The heroes, tragedies, and hope of segregated housing

“Show me a hero and I’ll write you a tragedy.” ~F. Scott Fitzgerald.

*Warning! This post has the potential for spoilers.

Show David Simon a hero and he’ll write you a biopic tragedy full of injustices, passive-aggressive slights, and indifference. He’ll also create original characters, like Tommy Carcetti, Bubbles, and McNulty, who will test the needle of your moral compass on an episodic basis. You’ll want try to find the good one, the one who consistently plays it above board, the incorruptible. You’ll find yourself at bars and cocktail parties when the inevitable discovery that all parties present have binged The Wire debating who the least bad character is. But none such character exists in nearly any of his HBO series. I say nearly because I can’t speak for Treme. Like the rest of us, I never made it through the entire series. My hunch is he’s not in New Orleans either.

The latest Simon series, Show Me A Hero, a short six-episode HBO series about housing, race, and politics set in mid-1980’s Yonkers, New York is one of his more hopeful tributes to social justice, but no less delivers on the tragedy.

White citizens of Yonkers protest and riot against a federal court order to enforce desegregation by building two hundred mixed-income and public housing units. Newly elected hero mayor Nick Wasicsko campaigned on the promise to appeal the order, but discovers almost immediately after his election the appeal has been denied and he must enforce the law by building the homes.
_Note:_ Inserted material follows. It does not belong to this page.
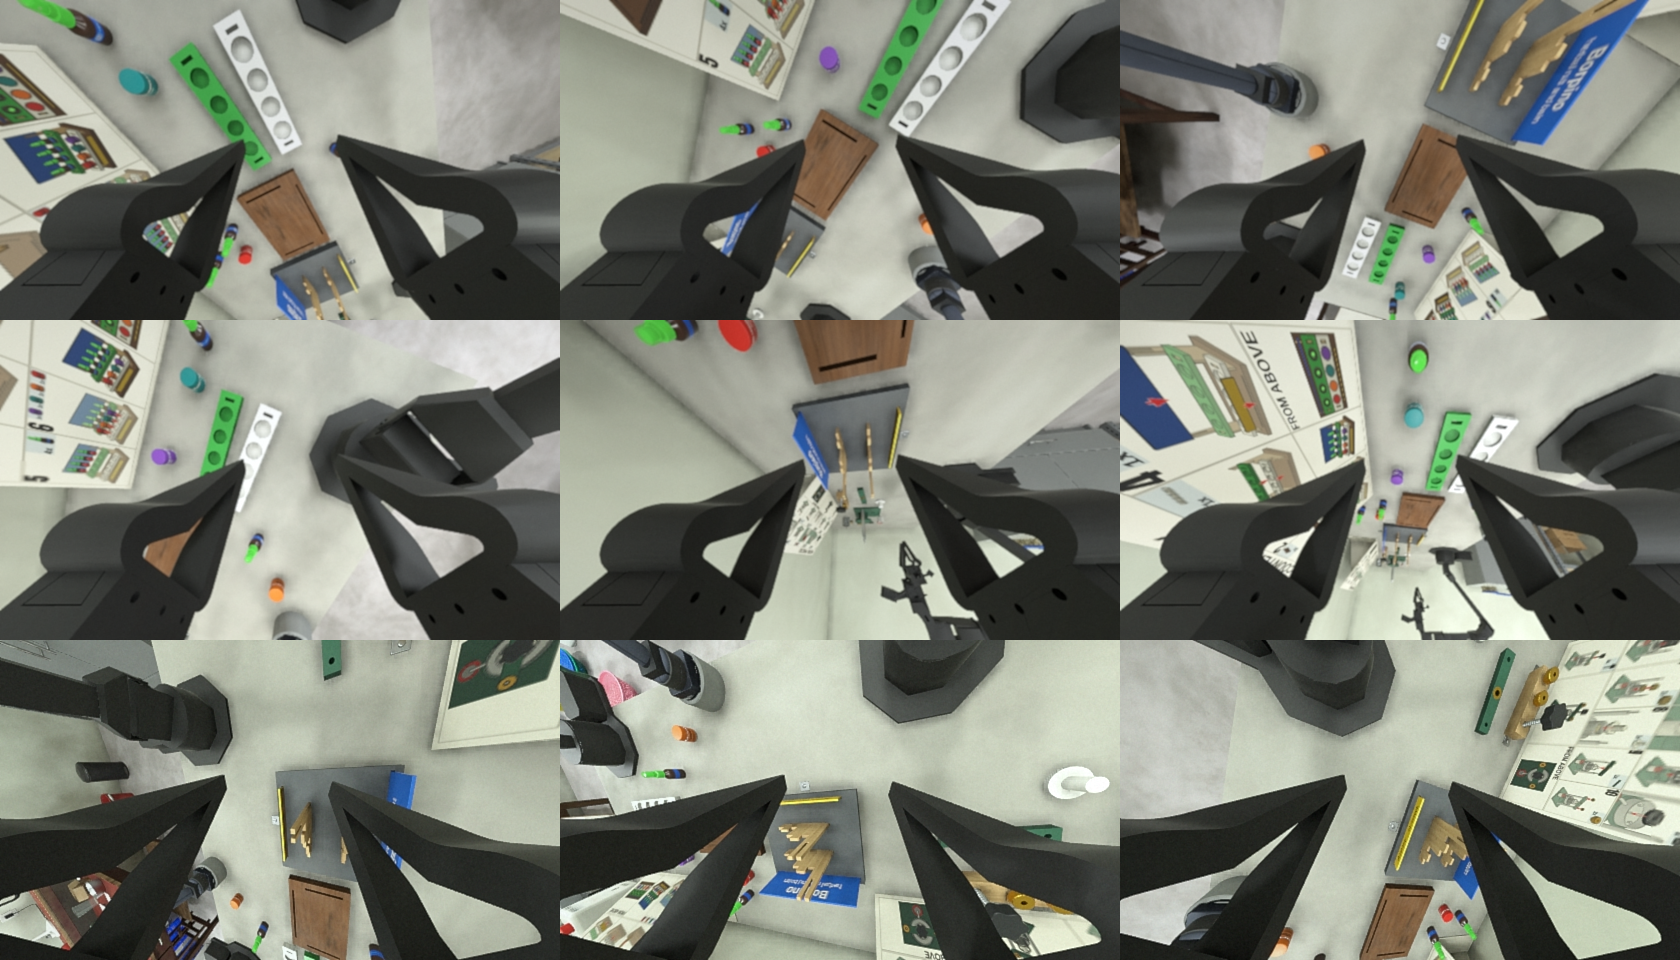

Vignettes of women, almost all single, working Latina and African-American mothers, who seek the dream a low-story townhome in Yonkers – a refuge for their children from the violence, gangs, and drug dealing prevalent in the high rises – provide proportionate humanity to the legal and political battles in each episode. Though his character rarely if ever sees the housing issues through the lens of these women, Wasicsko changes his mind, seemingly worn down and physically exhausted by the unrelenting, violent, and venomous housing opponents. Down but not out, Nick becomes a champion for the cause he campaigned against, seeing the construction of the housing development through to the end.

Hope. A weird, unnatural feeling from a Simon series, right? Relax. Simon delivers on the rest of the Fitzgerald quote left off the show’s title–He did in fact write you a tragedy.
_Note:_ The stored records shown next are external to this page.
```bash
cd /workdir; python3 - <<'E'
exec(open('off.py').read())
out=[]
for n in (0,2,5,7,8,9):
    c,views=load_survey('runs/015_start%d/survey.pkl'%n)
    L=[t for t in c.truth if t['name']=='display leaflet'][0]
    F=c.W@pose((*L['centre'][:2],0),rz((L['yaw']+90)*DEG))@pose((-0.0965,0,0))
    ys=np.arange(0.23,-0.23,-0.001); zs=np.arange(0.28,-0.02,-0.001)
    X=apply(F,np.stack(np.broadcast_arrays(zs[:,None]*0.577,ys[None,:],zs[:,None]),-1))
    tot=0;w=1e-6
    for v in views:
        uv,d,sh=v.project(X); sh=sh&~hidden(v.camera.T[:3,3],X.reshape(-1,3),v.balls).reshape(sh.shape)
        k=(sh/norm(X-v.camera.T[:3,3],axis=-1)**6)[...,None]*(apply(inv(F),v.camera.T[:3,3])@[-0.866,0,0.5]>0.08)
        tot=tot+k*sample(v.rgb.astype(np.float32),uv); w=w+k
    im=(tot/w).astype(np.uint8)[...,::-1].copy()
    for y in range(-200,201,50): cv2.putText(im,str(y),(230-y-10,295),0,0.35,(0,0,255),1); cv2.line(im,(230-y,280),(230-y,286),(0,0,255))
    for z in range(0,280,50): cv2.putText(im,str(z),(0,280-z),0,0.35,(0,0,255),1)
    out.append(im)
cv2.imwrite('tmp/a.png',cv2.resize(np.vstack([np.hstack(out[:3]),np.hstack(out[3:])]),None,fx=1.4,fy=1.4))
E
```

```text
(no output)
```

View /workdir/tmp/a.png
This one is chock full of injustices, “codespeak,” and indifference masquerading in 80’s hair, shoulder pads, Billy Joel and Bruce Springsteen hits. Gentle warning if you’re watching Hero and sub-40: Don’t be fooled by such tropes. You’re inclination will be to screen-capture the images and stories as events in the past that were extensions of the post-Brown v. Board integration efforts such as white flight and redlining. They continue today in cities and states everywhere.

Emboldening such delusions are cities like my hometown, Chicago, where vestiges of public and mixed income housing have been erased. Cabrini-Green homes, public high-rise buildings constructed in the early 1940s, loomed large over what is now a tony, predominantly white neighborhood. How would you know Chicago, like Yonkers, was the setting of similar housing disputes when a Target now stands in the old Cabrini lot? You wouldn’t. That was intentional, according to David Simon in an interview with Secretary of Housing and Urban Development, Julian Castro. According to Simon, “Federal, state and local governments spent their resources, spent our resources to build a segregated society. We didn’t arrive at a Yonkers that magically self-segregated without a plan. We planned this society. We spent our money, our treasure, our tax dollars to achieve this over the course of decades. We spent it to create public housing when it was white folks who were the beneficiaries during the Depression, or the redlining that happened under the FHA, which was a New Deal program, or the great mainstream use of public housing to help veterans coming back from World War II. It was all a program that had widespread support — until people of color became the beneficiaries.”

SCOTUS reporters tried to write this into the mainstream political narrative during coverage of the surprising 5-4 decision in Texas Housing case from last term. It had the unfortunate timing of coming down the same day as the Obamacare decision (King v. Burwell) and the day before the same-sex marriage decision (Obergefell v. Hodges), thus it ended up lost in the frenzy.

A group called the Inclusive Communities Project (ICP) challenged Texas’ Department of Housing and Community Affairs for giving too many tax credits to housing in predominantly black neighborhoods. The credits were repeatedly awarded to housing developments in predominantly black, low-income neighborhoods which had the effects of keeping black neighborhoods black and white neighborhoods white. When money stays in the same neighborhoods it does nothing to integrate them, especially those segregated for decades. Think about the long term effects of a lack of housing mobility. It doesn’t simply limit geographic options, it impacts what schools children attend, the quality of their education, health (more food “deserts,” less quality grocery options), safety, access to transportation, job opportunities, and life expectancy.

These effects may not arouse your interests like a binge-watchable David Simon series does, but they are real and no less tragic today, in 2015, as they were in the 1980’s.